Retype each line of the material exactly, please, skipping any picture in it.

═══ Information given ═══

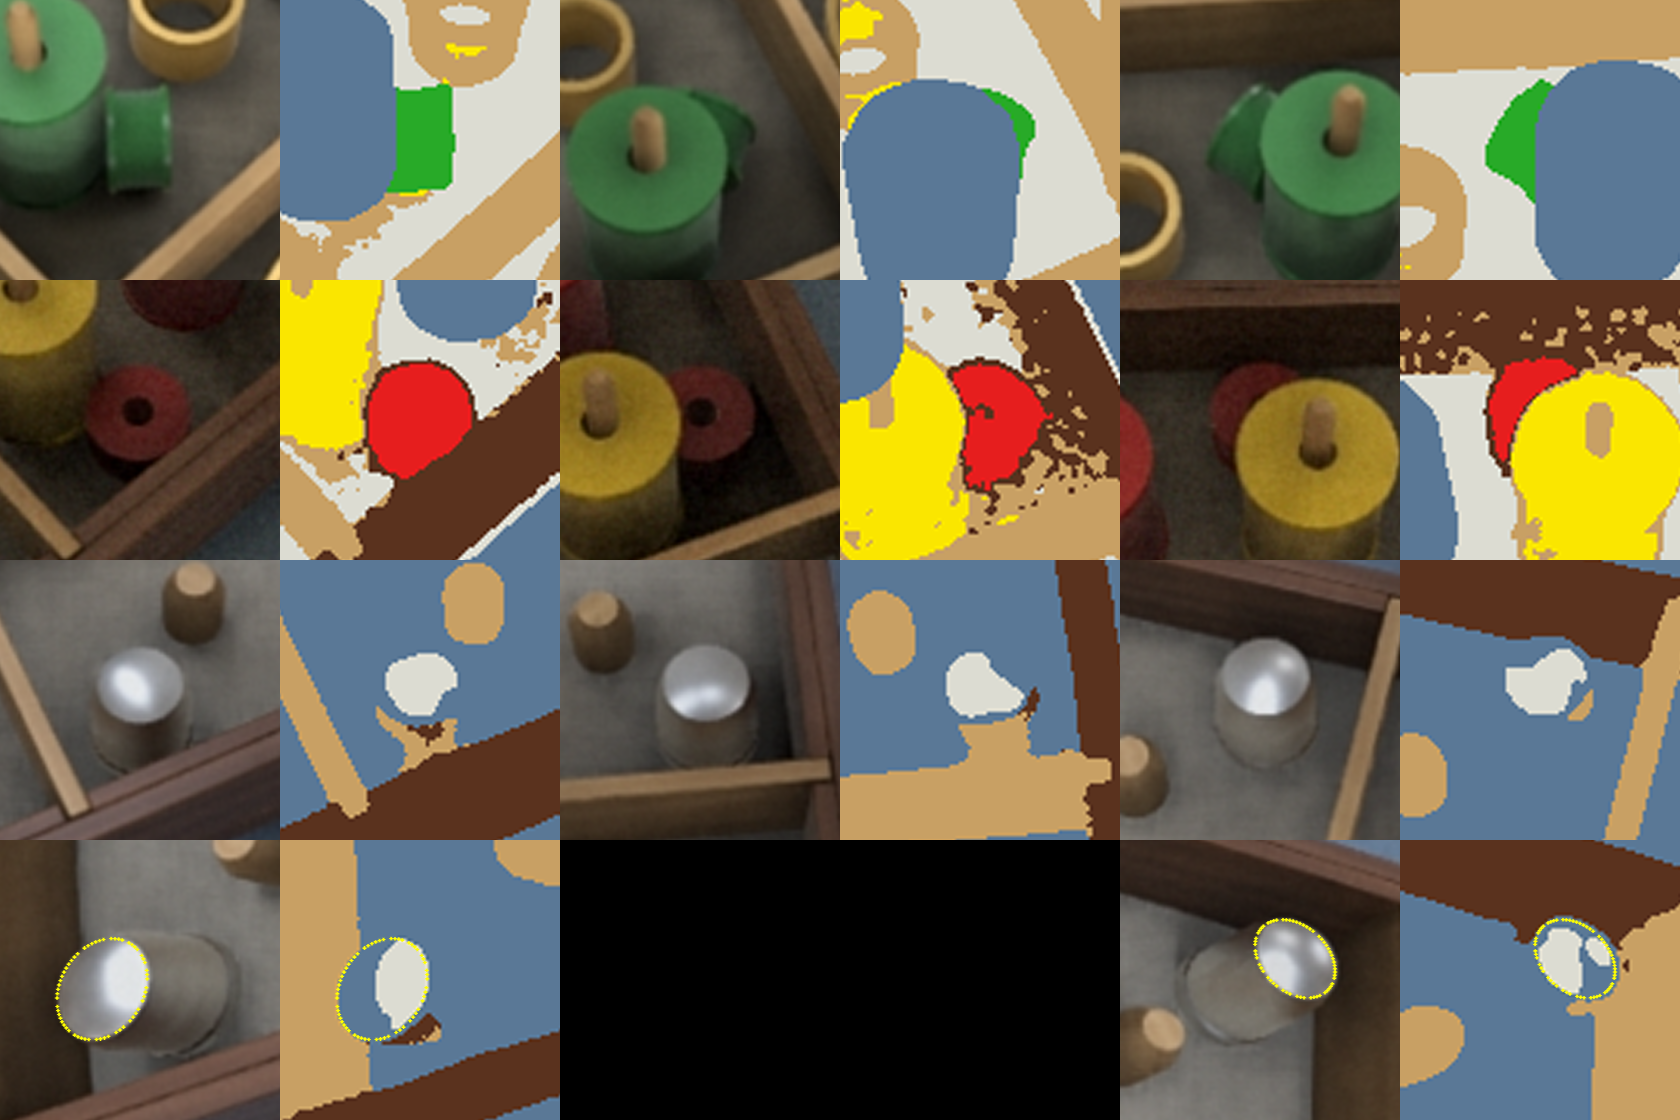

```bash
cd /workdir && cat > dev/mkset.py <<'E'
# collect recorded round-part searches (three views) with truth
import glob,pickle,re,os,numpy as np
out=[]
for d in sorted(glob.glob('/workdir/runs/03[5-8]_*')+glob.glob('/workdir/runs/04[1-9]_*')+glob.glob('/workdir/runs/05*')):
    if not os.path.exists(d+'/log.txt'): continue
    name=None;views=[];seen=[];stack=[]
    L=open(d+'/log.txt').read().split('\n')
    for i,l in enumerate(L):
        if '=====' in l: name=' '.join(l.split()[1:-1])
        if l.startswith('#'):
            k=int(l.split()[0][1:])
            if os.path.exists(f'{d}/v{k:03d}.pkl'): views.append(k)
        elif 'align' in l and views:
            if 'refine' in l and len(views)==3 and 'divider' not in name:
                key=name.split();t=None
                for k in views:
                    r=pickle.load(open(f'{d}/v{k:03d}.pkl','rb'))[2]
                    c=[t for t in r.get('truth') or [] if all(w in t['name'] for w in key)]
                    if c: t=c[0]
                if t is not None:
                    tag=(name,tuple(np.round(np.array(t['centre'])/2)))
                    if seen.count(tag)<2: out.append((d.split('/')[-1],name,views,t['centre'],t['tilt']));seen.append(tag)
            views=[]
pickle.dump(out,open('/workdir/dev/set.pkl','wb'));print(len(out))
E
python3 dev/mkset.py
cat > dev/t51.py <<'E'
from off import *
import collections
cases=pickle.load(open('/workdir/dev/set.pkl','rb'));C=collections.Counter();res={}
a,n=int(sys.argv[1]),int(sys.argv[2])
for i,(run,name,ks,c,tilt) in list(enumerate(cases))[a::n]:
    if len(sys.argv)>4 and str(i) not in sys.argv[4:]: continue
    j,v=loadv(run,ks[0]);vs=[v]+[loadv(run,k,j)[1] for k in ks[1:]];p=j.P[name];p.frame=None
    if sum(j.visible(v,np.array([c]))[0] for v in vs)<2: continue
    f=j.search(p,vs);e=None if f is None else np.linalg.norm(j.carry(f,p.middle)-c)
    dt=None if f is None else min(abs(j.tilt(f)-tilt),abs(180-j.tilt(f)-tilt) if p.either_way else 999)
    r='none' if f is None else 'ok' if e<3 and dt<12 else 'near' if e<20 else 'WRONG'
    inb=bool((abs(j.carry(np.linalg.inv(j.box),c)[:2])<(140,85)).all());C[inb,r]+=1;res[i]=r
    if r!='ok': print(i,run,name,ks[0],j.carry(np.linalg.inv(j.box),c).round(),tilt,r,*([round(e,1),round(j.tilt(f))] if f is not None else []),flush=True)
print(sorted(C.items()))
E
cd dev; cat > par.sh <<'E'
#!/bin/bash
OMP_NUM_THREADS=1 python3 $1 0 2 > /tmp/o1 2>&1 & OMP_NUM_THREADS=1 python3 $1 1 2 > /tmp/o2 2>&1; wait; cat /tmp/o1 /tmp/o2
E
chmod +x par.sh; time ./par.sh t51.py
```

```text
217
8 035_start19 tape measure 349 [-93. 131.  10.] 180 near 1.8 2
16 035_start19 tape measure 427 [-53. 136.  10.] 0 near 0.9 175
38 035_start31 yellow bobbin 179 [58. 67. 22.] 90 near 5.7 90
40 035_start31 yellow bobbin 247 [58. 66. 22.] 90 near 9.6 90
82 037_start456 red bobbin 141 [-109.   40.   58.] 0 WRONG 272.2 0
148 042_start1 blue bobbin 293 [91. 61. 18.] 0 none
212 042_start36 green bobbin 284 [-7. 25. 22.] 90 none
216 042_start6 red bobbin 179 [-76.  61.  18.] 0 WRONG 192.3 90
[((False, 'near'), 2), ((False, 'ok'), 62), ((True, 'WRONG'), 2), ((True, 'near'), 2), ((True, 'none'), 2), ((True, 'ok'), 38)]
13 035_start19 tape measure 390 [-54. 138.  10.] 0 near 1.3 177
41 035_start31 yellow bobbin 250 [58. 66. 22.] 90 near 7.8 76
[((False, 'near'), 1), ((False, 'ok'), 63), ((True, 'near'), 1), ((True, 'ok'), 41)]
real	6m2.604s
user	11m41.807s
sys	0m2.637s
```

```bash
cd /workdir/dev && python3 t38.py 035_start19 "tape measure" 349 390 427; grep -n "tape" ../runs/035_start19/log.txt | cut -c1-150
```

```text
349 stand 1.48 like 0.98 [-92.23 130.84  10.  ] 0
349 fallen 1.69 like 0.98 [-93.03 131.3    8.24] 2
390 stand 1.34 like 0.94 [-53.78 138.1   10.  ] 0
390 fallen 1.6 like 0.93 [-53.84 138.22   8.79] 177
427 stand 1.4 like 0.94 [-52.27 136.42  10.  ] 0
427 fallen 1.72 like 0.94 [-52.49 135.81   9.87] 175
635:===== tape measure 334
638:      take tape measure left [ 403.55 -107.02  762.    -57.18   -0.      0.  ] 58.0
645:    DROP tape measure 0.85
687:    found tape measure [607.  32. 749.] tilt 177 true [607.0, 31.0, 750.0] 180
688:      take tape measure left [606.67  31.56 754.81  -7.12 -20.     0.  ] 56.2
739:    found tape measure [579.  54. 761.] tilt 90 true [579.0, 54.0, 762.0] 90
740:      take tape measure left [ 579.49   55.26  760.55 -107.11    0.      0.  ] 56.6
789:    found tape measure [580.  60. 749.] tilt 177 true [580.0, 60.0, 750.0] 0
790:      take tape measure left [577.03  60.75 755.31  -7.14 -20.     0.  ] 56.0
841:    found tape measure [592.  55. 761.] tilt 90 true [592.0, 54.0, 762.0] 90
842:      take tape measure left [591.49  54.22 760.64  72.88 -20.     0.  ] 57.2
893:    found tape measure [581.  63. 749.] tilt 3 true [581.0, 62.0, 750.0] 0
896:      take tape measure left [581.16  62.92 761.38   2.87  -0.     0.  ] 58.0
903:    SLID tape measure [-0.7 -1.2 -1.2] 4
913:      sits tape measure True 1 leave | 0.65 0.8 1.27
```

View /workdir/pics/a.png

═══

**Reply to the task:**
```bash
cd /workdir && cat > dev/mkset.py <<'E'
# collect recorded round-part searches (three views) with truth
import glob,pickle,re,os,numpy as np
out=[]
for d in sorted(glob.glob('/workdir/runs/03[5-8]_*')+glob.glob('/workdir/runs/04[1-9]_*')+glob.glob('/workdir/runs/05*')):
    if not os.path.exists(d+'/log.txt'): continue
    name=None;views=[];seen=[];stack=[]
    L=open(d+'/log.txt').read().split('\n')
    for i,l in enumerate(L):
        if '=====' in l: name=' '.join(l.split()[1:-1])
        if l.startswith('#'):
            k=int(l.split()[0][1:])
            if os.path.exists(f'{d}/v{k:03d}.pkl'): views.append(k)
        elif 'align' in l and views:
            if 'refine' in l and len(views)==3 and 'divider' not in name:
                key=name.split();t=None
                for k in views:
                    r=pickle.load(open(f'{d}/v{k:03d}.pkl','rb'))[2]
                    c=[t for t in r.get('truth') or [] if all(w in t['name'] for w in key)]
                    if c: t=c[0]
                if t is not None:
                    tag=(name,tuple(np.round(np.array(t['centre'])/2)))
                    if seen.count(tag)<2: out.append((d.split('/')[-1],name,views,t['centre'],t['tilt']));seen.append(tag)
            views=[]
pickle.dump(out,open('/workdir/dev/set.pkl','wb'));print(len(out))
E
python3 dev/mkset.py
cat > dev/t51.py <<'E'
from off import *
import collections
cases=pickle.load(open('/workdir/dev/set.pkl','rb'));C=collections.Counter();res={}
a,n=int(sys.argv[1]),int(sys.argv[2])
for i,(run,name,ks,c,tilt) in list(enumerate(cases))[a::n]:
    if len(sys.argv)>4 and str(i) not in sys.argv[4:]: continue
    j,v=loadv(run,ks[0]);vs=[v]+[loadv(run,k,j)[1] for k in ks[1:]];p=j.P[name];p.frame=None
    if sum(j.visible(v,np.array([c]))[0] for v in vs)<2: continue
    f=j.search(p,vs);e=None if f is None else np.linalg.norm(j.carry(f,p.middle)-c)
    dt=None if f is None else min(abs(j.tilt(f)-tilt),abs(180-j.tilt(f)-tilt) if p.either_way else 999)
    r='none' if f is None else 'ok' if e<3 and dt<12 else 'near' if e<20 else 'WRONG'
    inb=bool((abs(j.carry(np.linalg.inv(j.box),c)[:2])<(140,85)).all());C[inb,r]+=1;res[i]=r
    if r!='ok': print(i,run,name,ks[0],j.carry(np.linalg.inv(j.box),c).round(),tilt,r,*([round(e,1),round(j.tilt(f))] if f is not None else []),flush=True)
print(sorted(C.items()))
E
cd dev; cat > par.sh <<'E'
#!/bin/bash
OMP_NUM_THREADS=1 python3 $1 0 2 > /tmp/o1 2>&1 & OMP_NUM_THREADS=1 python3 $1 1 2 > /tmp/o2 2>&1; wait; cat /tmp/o1 /tmp/o2
E
chmod +x par.sh; time ./par.sh t51.py
```

```text
217
8 035_start19 tape measure 349 [-93. 131.  10.] 180 near 1.8 2
16 035_start19 tape measure 427 [-53. 136.  10.] 0 near 0.9 175
38 035_start31 yellow bobbin 179 [58. 67. 22.] 90 near 5.7 90
40 035_start31 yellow bobbin 247 [58. 66. 22.] 90 near 9.6 90
82 037_start456 red bobbin 141 [-109.   40.   58.] 0 WRONG 272.2 0
148 042_start1 blue bobbin 293 [91. 61. 18.] 0 none
212 042_start36 green bobbin 284 [-7. 25. 22.] 90 none
216 042_start6 red bobbin 179 [-76.  61.  18.] 0 WRONG 192.3 90
[((False, 'near'), 2), ((False, 'ok'), 62), ((True, 'WRONG'), 2), ((True, 'near'), 2), ((True, 'none'), 2), ((True, 'ok'), 38)]
13 035_start19 tape measure 390 [-54. 138.  10.] 0 near 1.3 177
41 035_start31 yellow bobbin 250 [58. 66. 22.] 90 near 7.8 76
[((False, 'near'), 1), ((False, 'ok'), 63), ((True, 'near'), 1), ((True, 'ok'), 41)]
real	6m2.604s
user	11m41.807s
sys	0m2.637s
```

```bash
cd /workdir/dev && python3 t38.py 035_start19 "tape measure" 349 390 427; grep -n "tape" ../runs/035_start19/log.txt | cut -c1-150
```

```text
349 stand 1.48 like 0.98 [-92.23 130.84  10.  ] 0
349 fallen 1.69 like 0.98 [-93.03 131.3    8.24] 2
390 stand 1.34 like 0.94 [-53.78 138.1   10.  ] 0
390 fallen 1.6 like 0.93 [-53.84 138.22   8.79] 177
427 stand 1.4 like 0.94 [-52.27 136.42  10.  ] 0
427 fallen 1.72 like 0.94 [-52.49 135.81   9.87] 175
635:===== tape measure 334
638:      take tape measure left [ 403.55 -107.02  762.    -57.18   -0.      0.  ] 58.0
645:    DROP tape measure 0.85
687:    found tape measure [607.  32. 749.] tilt 177 true [607.0, 31.0, 750.0] 180
688:      take tape measure left [606.67  31.56 754.81  -7.12 -20.     0.  ] 56.2
739:    found tape measure [579.  54. 761.] tilt 90 true [579.0, 54.0, 762.0] 90
740:      take tape measure left [ 579.49   55.26  760.55 -107.11    0.      0.  ] 56.6
789:    found tape measure [580.  60. 749.] tilt 177 true [580.0, 60.0, 750.0] 0
790:      take tape measure left [577.03  60.75 755.31  -7.14 -20.     0.  ] 56.0
841:    found tape measure [592.  55. 761.] tilt 90 true [592.0, 54.0, 762.0] 90
842:      take tape measure left [591.49  54.22 760.64  72.88 -20.     0.  ] 57.2
893:    found tape measure [581.  63. 749.] tilt 3 true [581.0, 62.0, 750.0] 0
896:      take tape measure left [581.16  62.92 761.38   2.87  -0.     0.  ] 58.0
903:    SLID tape measure [-0.7 -1.2 -1.2] 4
913:      sits tape measure True 1 leave | 0.65 0.8 1.27
```

View /workdir/pics/a.png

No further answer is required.